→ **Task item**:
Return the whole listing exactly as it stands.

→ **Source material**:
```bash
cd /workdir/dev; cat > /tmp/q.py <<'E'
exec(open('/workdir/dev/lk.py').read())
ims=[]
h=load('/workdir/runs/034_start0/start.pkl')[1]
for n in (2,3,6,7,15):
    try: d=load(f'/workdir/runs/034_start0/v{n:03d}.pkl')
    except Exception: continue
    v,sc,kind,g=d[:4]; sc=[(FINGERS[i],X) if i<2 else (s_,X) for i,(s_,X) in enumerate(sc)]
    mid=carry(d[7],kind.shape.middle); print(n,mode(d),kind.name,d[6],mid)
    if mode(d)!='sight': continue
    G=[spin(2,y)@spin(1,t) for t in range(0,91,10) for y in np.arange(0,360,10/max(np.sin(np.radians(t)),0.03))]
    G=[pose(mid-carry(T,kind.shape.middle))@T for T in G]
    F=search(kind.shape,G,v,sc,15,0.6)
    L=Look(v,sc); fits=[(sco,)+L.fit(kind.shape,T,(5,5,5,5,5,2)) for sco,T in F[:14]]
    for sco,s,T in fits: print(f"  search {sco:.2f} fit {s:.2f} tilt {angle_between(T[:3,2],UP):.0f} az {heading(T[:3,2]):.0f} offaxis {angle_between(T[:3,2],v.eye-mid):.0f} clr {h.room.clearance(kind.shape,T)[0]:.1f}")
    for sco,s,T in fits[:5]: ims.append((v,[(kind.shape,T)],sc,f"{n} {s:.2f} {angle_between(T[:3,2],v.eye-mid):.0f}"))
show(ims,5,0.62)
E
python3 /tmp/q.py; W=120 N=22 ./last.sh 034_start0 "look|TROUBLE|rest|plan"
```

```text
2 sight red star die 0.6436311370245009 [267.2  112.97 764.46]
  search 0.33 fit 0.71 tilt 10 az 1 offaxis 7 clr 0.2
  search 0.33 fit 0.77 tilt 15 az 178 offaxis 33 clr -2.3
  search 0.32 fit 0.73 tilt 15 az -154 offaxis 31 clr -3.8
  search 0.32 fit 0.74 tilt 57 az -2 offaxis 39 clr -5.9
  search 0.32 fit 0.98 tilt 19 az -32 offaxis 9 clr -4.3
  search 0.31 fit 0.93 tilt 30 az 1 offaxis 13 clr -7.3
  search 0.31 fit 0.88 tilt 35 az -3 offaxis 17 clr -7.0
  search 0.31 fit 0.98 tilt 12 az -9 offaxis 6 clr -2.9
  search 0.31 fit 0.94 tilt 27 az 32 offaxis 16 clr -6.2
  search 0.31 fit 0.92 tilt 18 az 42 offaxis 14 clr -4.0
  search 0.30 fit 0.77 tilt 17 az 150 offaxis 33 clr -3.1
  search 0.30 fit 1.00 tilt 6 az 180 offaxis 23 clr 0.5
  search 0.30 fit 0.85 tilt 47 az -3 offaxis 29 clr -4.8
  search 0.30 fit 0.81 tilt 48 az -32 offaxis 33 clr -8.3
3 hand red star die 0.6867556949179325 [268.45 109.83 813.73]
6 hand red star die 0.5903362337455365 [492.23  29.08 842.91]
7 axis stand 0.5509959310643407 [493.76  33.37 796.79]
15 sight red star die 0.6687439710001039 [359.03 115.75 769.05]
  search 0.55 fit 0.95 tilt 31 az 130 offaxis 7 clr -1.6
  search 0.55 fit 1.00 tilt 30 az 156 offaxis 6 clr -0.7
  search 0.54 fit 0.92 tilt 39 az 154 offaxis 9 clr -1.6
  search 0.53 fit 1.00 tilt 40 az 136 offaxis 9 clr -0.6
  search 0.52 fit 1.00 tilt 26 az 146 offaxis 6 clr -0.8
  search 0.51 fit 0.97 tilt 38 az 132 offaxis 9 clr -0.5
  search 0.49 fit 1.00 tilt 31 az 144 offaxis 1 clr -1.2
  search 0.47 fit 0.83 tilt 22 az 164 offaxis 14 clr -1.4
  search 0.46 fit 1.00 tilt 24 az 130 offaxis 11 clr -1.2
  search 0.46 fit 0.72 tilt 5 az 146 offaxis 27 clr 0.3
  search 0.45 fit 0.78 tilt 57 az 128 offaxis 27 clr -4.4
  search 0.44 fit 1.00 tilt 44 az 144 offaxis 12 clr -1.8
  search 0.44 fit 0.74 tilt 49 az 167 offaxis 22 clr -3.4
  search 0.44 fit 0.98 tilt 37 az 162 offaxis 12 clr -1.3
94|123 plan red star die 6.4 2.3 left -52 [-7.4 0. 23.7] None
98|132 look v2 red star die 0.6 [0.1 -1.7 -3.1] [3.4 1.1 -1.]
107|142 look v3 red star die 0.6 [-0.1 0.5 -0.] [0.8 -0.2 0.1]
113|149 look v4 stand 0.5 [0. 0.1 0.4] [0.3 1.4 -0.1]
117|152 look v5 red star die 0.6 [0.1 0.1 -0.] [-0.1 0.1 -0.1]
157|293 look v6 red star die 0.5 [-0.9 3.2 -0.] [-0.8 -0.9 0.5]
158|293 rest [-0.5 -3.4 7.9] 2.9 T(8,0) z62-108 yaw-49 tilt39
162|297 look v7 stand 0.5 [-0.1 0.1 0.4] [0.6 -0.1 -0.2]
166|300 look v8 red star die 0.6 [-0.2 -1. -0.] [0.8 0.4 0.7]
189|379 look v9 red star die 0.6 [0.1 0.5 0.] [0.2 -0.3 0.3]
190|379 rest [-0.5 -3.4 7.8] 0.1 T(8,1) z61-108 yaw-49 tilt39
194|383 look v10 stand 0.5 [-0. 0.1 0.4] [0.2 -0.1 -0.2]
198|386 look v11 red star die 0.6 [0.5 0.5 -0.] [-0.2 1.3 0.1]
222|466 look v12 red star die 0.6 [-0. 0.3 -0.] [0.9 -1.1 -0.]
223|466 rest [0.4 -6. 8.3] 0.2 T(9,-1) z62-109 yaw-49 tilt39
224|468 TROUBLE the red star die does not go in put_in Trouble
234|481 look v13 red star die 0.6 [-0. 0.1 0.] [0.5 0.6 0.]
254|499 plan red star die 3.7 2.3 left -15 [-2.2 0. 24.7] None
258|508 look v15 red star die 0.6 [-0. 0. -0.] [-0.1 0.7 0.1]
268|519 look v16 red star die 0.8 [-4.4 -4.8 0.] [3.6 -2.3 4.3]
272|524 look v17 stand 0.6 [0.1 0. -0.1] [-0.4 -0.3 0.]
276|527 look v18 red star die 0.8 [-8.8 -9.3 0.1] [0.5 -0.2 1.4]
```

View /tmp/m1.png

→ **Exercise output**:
```bash
cd /workdir/dev; cat > /tmp/q.py <<'E'
exec(open('/workdir/dev/lk.py').read())
ims=[]
h=load('/workdir/runs/034_start0/start.pkl')[1]
for n in (2,3,6,7,15):
    try: d=load(f'/workdir/runs/034_start0/v{n:03d}.pkl')
    except Exception: continue
    v,sc,kind,g=d[:4]; sc=[(FINGERS[i],X) if i<2 else (s_,X) for i,(s_,X) in enumerate(sc)]
    mid=carry(d[7],kind.shape.middle); print(n,mode(d),kind.name,d[6],mid)
    if mode(d)!='sight': continue
    G=[spin(2,y)@spin(1,t) for t in range(0,91,10) for y in np.arange(0,360,10/max(np.sin(np.radians(t)),0.03))]
    G=[pose(mid-carry(T,kind.shape.middle))@T for T in G]
    F=search(kind.shape,G,v,sc,15,0.6)
    L=Look(v,sc); fits=[(sco,)+L.fit(kind.shape,T,(5,5,5,5,5,2)) for sco,T in F[:14]]
    for sco,s,T in fits: print(f"  search {sco:.2f} fit {s:.2f} tilt {angle_between(T[:3,2],UP):.0f} az {heading(T[:3,2]):.0f} offaxis {angle_between(T[:3,2],v.eye-mid):.0f} clr {h.room.clearance(kind.shape,T)[0]:.1f}")
    for sco,s,T in fits[:5]: ims.append((v,[(kind.shape,T)],sc,f"{n} {s:.2f} {angle_between(T[:3,2],v.eye-mid):.0f}"))
show(ims,5,0.62)
E
python3 /tmp/q.py; W=120 N=22 ./last.sh 034_start0 "look|TROUBLE|rest|plan"
```

```text
2 sight red star die 0.6436311370245009 [267.2  112.97 764.46]
  search 0.33 fit 0.71 tilt 10 az 1 offaxis 7 clr 0.2
  search 0.33 fit 0.77 tilt 15 az 178 offaxis 33 clr -2.3
  search 0.32 fit 0.73 tilt 15 az -154 offaxis 31 clr -3.8
  search 0.32 fit 0.74 tilt 57 az -2 offaxis 39 clr -5.9
  search 0.32 fit 0.98 tilt 19 az -32 offaxis 9 clr -4.3
  search 0.31 fit 0.93 tilt 30 az 1 offaxis 13 clr -7.3
  search 0.31 fit 0.88 tilt 35 az -3 offaxis 17 clr -7.0
  search 0.31 fit 0.98 tilt 12 az -9 offaxis 6 clr -2.9
  search 0.31 fit 0.94 tilt 27 az 32 offaxis 16 clr -6.2
  search 0.31 fit 0.92 tilt 18 az 42 offaxis 14 clr -4.0
  search 0.30 fit 0.77 tilt 17 az 150 offaxis 33 clr -3.1
  search 0.30 fit 1.00 tilt 6 az 180 offaxis 23 clr 0.5
  search 0.30 fit 0.85 tilt 47 az -3 offaxis 29 clr -4.8
  search 0.30 fit 0.81 tilt 48 az -32 offaxis 33 clr -8.3
3 hand red star die 0.6867556949179325 [268.45 109.83 813.73]
6 hand red star die 0.5903362337455365 [492.23  29.08 842.91]
7 axis stand 0.5509959310643407 [493.76  33.37 796.79]
15 sight red star die 0.6687439710001039 [359.03 115.75 769.05]
  search 0.55 fit 0.95 tilt 31 az 130 offaxis 7 clr -1.6
  search 0.55 fit 1.00 tilt 30 az 156 offaxis 6 clr -0.7
  search 0.54 fit 0.92 tilt 39 az 154 offaxis 9 clr -1.6
  search 0.53 fit 1.00 tilt 40 az 136 offaxis 9 clr -0.6
  search 0.52 fit 1.00 tilt 26 az 146 offaxis 6 clr -0.8
  search 0.51 fit 0.97 tilt 38 az 132 offaxis 9 clr -0.5
  search 0.49 fit 1.00 tilt 31 az 144 offaxis 1 clr -1.2
  search 0.47 fit 0.83 tilt 22 az 164 offaxis 14 clr -1.4
  search 0.46 fit 1.00 tilt 24 az 130 offaxis 11 clr -1.2
  search 0.46 fit 0.72 tilt 5 az 146 offaxis 27 clr 0.3
  search 0.45 fit 0.78 tilt 57 az 128 offaxis 27 clr -4.4
  search 0.44 fit 1.00 tilt 44 az 144 offaxis 12 clr -1.8
  search 0.44 fit 0.74 tilt 49 az 167 offaxis 22 clr -3.4
  search 0.44 fit 0.98 tilt 37 az 162 offaxis 12 clr -1.3
94|123 plan red star die 6.4 2.3 left -52 [-7.4 0. 23.7] None
98|132 look v2 red star die 0.6 [0.1 -1.7 -3.1] [3.4 1.1 -1.]
107|142 look v3 red star die 0.6 [-0.1 0.5 -0.] [0.8 -0.2 0.1]
113|149 look v4 stand 0.5 [0. 0.1 0.4] [0.3 1.4 -0.1]
117|152 look v5 red star die 0.6 [0.1 0.1 -0.] [-0.1 0.1 -0.1]
157|293 look v6 red star die 0.5 [-0.9 3.2 -0.] [-0.8 -0.9 0.5]
158|293 rest [-0.5 -3.4 7.9] 2.9 T(8,0) z62-108 yaw-49 tilt39
162|297 look v7 stand 0.5 [-0.1 0.1 0.4] [0.6 -0.1 -0.2]
166|300 look v8 red star die 0.6 [-0.2 -1. -0.] [0.8 0.4 0.7]
189|379 look v9 red star die 0.6 [0.1 0.5 0.] [0.2 -0.3 0.3]
190|379 rest [-0.5 -3.4 7.8] 0.1 T(8,1) z61-108 yaw-49 tilt39
194|383 look v10 stand 0.5 [-0. 0.1 0.4] [0.2 -0.1 -0.2]
198|386 look v11 red star die 0.6 [0.5 0.5 -0.] [-0.2 1.3 0.1]
222|466 look v12 red star die 0.6 [-0. 0.3 -0.] [0.9 -1.1 -0.]
223|466 rest [0.4 -6. 8.3] 0.2 T(9,-1) z62-109 yaw-49 tilt39
224|468 TROUBLE the red star die does not go in put_in Trouble
234|481 look v13 red star die 0.6 [-0. 0.1 0.] [0.5 0.6 0.]
254|499 plan red star die 3.7 2.3 left -15 [-2.2 0. 24.7] None
258|508 look v15 red star die 0.6 [-0. 0. -0.] [-0.1 0.7 0.1]
268|519 look v16 red star die 0.8 [-4.4 -4.8 0.] [3.6 -2.3 4.3]
272|524 look v17 stand 0.6 [0.1 0. -0.1] [-0.4 -0.3 0.]
276|527 look v18 red star die 0.8 [-8.8 -9.3 0.1] [0.5 -0.2 1.4]
```

View /tmp/m1.png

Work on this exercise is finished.